Paul
Goble
Staunton, February 20 – Other declarations
by Vladimir Putin in his speech today will certainly get more ink, but one comment
he made about the need for regional leaders to ensure that all schools in the
Russian Federation have indoor toilets says speaks volumes about what he has
failed to do for the Russian people and why the situation won’t improve on his
watch.
The Kremlin leader told the Federal
Assembly that Russian regions, not his government, must ensure that all schools
have indoor toilets, yet another handing off of responsibility via an unfunded
liability and especially disturbing because of what his “optimization” campaign
has meant (versia.ru/putin-vse-rossijskie-shkoly-dolzhny-byt-obespecheny-vodoj-otopleniem-i-tualetami).
Russian commentators are suggesting
this is a relatively small problem and that Putin’s words shows his concern for
the Russian people. They say that only about 1.5 percent of all Russian schools
are without indoor toilets. Almost certainly that understates the problem,
especially given two factors that they are not inclined to speak about.

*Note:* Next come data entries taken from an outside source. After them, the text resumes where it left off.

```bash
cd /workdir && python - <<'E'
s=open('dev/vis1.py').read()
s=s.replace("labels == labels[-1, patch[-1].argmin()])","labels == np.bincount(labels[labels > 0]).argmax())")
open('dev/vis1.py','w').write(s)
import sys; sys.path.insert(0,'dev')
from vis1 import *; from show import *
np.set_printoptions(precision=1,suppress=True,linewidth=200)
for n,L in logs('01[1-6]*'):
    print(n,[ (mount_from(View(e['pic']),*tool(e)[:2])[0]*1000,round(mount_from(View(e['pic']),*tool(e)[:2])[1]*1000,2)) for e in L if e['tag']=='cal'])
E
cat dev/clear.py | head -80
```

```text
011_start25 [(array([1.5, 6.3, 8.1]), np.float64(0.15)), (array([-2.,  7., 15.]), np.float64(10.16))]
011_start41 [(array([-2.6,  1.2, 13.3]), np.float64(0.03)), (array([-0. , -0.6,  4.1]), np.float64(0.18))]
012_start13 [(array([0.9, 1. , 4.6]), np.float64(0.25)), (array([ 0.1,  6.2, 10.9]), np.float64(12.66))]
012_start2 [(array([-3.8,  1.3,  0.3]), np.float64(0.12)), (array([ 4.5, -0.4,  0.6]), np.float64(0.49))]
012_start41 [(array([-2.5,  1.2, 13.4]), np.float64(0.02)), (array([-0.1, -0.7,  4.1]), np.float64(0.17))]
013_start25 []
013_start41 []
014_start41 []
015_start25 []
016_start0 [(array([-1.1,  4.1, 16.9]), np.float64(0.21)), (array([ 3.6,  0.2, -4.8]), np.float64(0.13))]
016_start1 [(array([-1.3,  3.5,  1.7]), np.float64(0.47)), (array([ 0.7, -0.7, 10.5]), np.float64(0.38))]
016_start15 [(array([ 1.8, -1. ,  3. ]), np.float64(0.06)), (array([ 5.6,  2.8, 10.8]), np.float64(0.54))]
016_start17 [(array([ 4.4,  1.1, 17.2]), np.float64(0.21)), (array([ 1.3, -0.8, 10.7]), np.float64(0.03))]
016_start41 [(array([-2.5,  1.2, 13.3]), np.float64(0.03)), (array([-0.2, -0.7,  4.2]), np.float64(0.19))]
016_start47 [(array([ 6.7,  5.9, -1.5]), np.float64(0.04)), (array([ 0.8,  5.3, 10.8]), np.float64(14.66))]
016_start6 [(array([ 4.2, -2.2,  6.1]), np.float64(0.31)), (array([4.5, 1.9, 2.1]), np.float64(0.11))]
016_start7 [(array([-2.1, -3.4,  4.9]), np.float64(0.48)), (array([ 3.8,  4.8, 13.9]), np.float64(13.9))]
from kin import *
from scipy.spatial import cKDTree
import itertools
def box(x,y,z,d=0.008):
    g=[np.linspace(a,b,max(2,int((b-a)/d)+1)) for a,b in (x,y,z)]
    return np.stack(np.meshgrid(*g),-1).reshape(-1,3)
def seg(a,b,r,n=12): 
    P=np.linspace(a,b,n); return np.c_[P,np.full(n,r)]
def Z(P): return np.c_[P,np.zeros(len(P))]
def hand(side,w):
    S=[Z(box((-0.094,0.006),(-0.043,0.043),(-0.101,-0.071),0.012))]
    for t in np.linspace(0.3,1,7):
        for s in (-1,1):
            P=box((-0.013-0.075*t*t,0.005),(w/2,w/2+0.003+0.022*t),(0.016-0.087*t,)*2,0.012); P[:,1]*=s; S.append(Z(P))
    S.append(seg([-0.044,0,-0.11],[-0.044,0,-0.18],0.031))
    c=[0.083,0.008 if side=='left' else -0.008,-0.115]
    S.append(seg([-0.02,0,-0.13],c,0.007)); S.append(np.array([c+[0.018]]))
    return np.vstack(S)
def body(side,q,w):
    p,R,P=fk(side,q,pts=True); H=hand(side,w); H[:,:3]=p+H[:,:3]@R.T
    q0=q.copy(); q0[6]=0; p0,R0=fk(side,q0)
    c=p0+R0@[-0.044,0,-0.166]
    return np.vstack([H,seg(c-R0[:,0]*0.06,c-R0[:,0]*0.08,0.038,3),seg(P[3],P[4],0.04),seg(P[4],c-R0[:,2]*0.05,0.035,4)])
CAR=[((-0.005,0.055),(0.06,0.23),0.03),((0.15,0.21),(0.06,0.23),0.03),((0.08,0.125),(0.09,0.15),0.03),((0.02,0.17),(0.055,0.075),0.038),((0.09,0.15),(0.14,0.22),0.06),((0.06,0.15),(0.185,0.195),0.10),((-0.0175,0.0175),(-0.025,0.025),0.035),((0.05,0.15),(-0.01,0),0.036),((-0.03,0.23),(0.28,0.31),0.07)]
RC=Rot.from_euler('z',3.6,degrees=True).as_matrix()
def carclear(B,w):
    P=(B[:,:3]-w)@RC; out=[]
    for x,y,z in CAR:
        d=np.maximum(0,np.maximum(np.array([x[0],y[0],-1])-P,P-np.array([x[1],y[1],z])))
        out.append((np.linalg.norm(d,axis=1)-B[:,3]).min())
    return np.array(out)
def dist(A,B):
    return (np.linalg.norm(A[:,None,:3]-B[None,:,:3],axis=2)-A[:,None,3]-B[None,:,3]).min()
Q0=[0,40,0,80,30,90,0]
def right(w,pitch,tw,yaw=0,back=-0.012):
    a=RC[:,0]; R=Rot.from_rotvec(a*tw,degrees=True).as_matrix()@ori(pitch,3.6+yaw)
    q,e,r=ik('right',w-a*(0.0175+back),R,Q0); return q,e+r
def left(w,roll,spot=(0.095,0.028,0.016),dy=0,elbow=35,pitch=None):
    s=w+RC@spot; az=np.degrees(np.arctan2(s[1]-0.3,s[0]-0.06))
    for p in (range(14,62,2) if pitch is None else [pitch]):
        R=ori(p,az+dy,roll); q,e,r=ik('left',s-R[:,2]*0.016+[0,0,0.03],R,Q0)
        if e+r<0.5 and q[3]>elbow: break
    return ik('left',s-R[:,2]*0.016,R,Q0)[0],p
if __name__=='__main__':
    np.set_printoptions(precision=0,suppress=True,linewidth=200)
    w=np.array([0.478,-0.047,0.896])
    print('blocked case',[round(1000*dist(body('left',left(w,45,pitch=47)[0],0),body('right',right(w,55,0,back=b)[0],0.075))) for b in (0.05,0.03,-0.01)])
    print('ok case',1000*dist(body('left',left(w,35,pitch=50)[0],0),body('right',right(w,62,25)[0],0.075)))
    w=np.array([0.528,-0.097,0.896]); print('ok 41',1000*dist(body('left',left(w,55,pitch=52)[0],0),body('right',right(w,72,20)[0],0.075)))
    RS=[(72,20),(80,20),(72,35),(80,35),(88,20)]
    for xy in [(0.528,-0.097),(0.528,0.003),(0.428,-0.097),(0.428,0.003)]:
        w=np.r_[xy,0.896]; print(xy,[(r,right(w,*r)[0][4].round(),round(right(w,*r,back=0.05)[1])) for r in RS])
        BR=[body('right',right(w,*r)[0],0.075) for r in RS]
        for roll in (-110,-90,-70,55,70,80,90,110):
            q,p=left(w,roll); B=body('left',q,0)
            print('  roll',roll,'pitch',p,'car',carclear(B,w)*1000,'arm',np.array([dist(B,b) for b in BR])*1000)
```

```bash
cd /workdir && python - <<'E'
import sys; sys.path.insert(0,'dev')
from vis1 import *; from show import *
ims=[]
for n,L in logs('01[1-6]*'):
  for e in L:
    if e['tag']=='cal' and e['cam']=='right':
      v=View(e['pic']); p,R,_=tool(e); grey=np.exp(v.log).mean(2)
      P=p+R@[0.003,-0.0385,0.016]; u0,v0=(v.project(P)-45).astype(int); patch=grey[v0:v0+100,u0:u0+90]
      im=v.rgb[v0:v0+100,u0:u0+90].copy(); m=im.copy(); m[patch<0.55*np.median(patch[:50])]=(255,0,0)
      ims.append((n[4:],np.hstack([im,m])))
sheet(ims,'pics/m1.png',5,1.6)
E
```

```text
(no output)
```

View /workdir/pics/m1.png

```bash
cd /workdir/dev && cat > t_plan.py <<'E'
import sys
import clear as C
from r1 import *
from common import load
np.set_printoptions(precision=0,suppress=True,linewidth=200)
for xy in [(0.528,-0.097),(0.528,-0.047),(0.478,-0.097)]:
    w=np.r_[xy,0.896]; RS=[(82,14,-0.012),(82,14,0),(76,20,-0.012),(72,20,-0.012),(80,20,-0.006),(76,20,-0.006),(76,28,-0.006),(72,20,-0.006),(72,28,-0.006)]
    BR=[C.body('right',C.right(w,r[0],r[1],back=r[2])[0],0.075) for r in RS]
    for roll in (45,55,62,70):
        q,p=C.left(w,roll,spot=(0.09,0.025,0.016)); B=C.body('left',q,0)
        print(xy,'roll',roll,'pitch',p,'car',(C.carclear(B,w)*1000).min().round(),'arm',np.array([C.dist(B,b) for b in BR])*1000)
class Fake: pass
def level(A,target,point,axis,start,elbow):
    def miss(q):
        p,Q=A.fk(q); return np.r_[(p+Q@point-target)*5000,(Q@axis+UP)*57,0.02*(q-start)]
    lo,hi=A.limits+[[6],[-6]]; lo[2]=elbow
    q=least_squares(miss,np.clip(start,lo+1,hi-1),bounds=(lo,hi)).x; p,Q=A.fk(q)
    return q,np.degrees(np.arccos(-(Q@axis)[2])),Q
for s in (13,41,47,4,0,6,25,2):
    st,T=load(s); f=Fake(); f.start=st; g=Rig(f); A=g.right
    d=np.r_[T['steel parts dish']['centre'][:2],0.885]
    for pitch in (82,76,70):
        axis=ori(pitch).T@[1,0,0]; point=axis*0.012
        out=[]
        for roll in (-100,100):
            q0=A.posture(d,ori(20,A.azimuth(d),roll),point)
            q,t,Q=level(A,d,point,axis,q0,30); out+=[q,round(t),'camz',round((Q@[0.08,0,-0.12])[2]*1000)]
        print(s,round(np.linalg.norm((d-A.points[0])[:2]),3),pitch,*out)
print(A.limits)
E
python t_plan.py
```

On the one hand, since Putin became
president, Russia has closed almost 20,000 schools, mostly in rural areas and generally
the ones without indoor plumbing. (It has shuttered 2500 in the last three
years alone.) Consequently, the percentage of schools without toilets is small but
only because of Putin’s “optimization” (rosbalt.ru/moscow/2018/04/07/1694696.html).
And on the other, Putin has spent
billions on shows like the Sochi Olympics and World Cup and on military
aggression in Georgia, Ukraine, Syria and elsewhere, while allowing people in
his own country to go without. Pupils are not the only victims: One in four
Russians lacks indoor plumbing (windowoneurasia2.blogspot.com/2019/01/one-russian-in-four-lacks-indoor-toilet.html).
Instead of taking personal
responsibility for the failure of his regime to do anything about this, a
regime that has sucked out resources from the regions even as it has insisted that
they bear responsibility for improving conditions, Putin as so often has struck
a pose of concern but directed that the regional governments take action.
Unfortunately, one can be certain that
many in Russia and the West will take note of Putin’s display of “concern” for
Russian children and not ask why a leader who claims he is in charge of a super
power that is rising from its knees has failed to address this problem and even
solve it after more than 18 years in power.
To put Putin’s words in perspective,
one need do only two things: consider how often he and his officials have
promised in the past to solve things, and imagine the leader of any other modern
country, be it Britain, France, Germany or the United States, making the
provision of indoor toilets for schools the focus of a national speech at the
present time.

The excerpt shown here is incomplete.